Higher order terms in the antifield expansion $S_{BV}=S_0+S_1+S_2+...$
are constructed from the requirement that $S_{BV}$ satisfies the
master equation.  Since vanishing of $\left\{S,\,S_1\right\}$ is
guaranteed by gauge invariance of the classical action, the next step
is to compute the BV bracket $\left\{S_1,\,S_1\right\}$ and find a
non-vanishing result, linear in antifields\footnote{In fact, the BRST
  transformation of $c_2^{(0)}$ can also be inferred from the
  requirement $\left\{S_1,\,S_1\right\}$ contains no terms which are
  independent of antifields. }.  Thus, we have to supplement $S_1$ by
a further term $S_2$ quadratic in antifields, such that $\{ S_1,
S_1\}+2\{S ,S_2\}=0$.  It is not very hard to check that the choice:
\be S_2=\int_L\,tr_a\left(c_2^{(0)}\phi^{*(1)} \phi^{*(2)}-
  c_2^{(0)}\phi'^{*(2)}\phi^{*(1)}\right) ~~, \ee assures that the BV
action: \bea
\label{bv1}
S_{BV}=S+S_1+S_2 \eea obeys the master equation.

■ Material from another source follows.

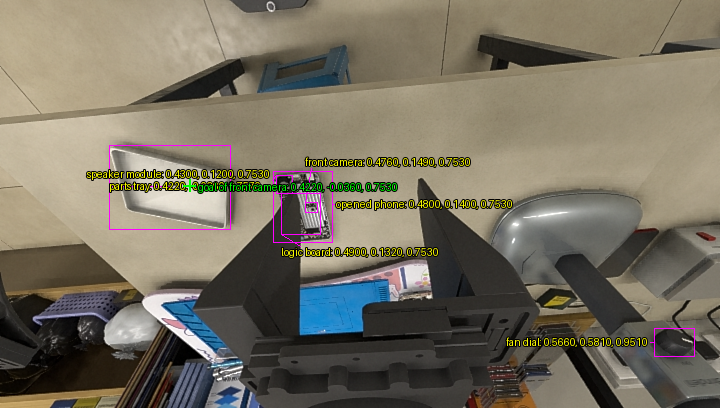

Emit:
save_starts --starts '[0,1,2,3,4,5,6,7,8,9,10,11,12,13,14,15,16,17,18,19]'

Some details of the
relevant computation are given in Appendix C.

To show that the BV action coincides with the coordinate-free
expression (\ref{extended_action}), we set: \bea
\label{coords1}
{\hat \phi}&=&\pmatrix{ c_1^{(0)}+\phi^{(1)}-\phi^{*(2)} +c_1^{*(3)}&
  c_2^{(0)}+c_1^{(1)}+\p{2} -\phi^{*(3)}\cr
  \phi^{(0)}+\phi^{*(1)}+c_1^{*(2)}+c_2^{*(3)}& {c'}_1^{(0)}
  +\hp{1}+{\phi'}^{*(2)}-{c'}_1^{*(3)}
  \cr}\nn\\
&=&c_2+c_1+\phi+\phi^*+c_1^*+c_2^*~~,
\label{eq:superfieldn1}
\eea where we defined: \be \phi^*=\pmatrix{
  -\phi^{*(2)}&-\phi^{*(3)}\cr \phi^{*(1)}&\phi'^{*(2)}\cr}~~,~~
c_1{}^*=\pmatrix{ c_1^{*(3)} & 0 \cr c_1^{*(2)} &
  -{c'}_1^{*(3)}\cr}~~,~~ \ee and: \be
c_1=C_1~~,~~c_2=C_2~~,~~c_2{}^*=C_2^*~~,
\label{notghn1}
\ee notations which will be useful in the next section.  Counting
worldsheet $U(1)$ charges and Grassmann parities shows that ${\hat
  \phi}$ is an element of $M={\cal H}_e^1$.  Relation (\ref{coords1})
can be viewed as the expression of the vector ${\hat \phi}$ in the
particular linear coordinates on $M$ built by the BV algorithm.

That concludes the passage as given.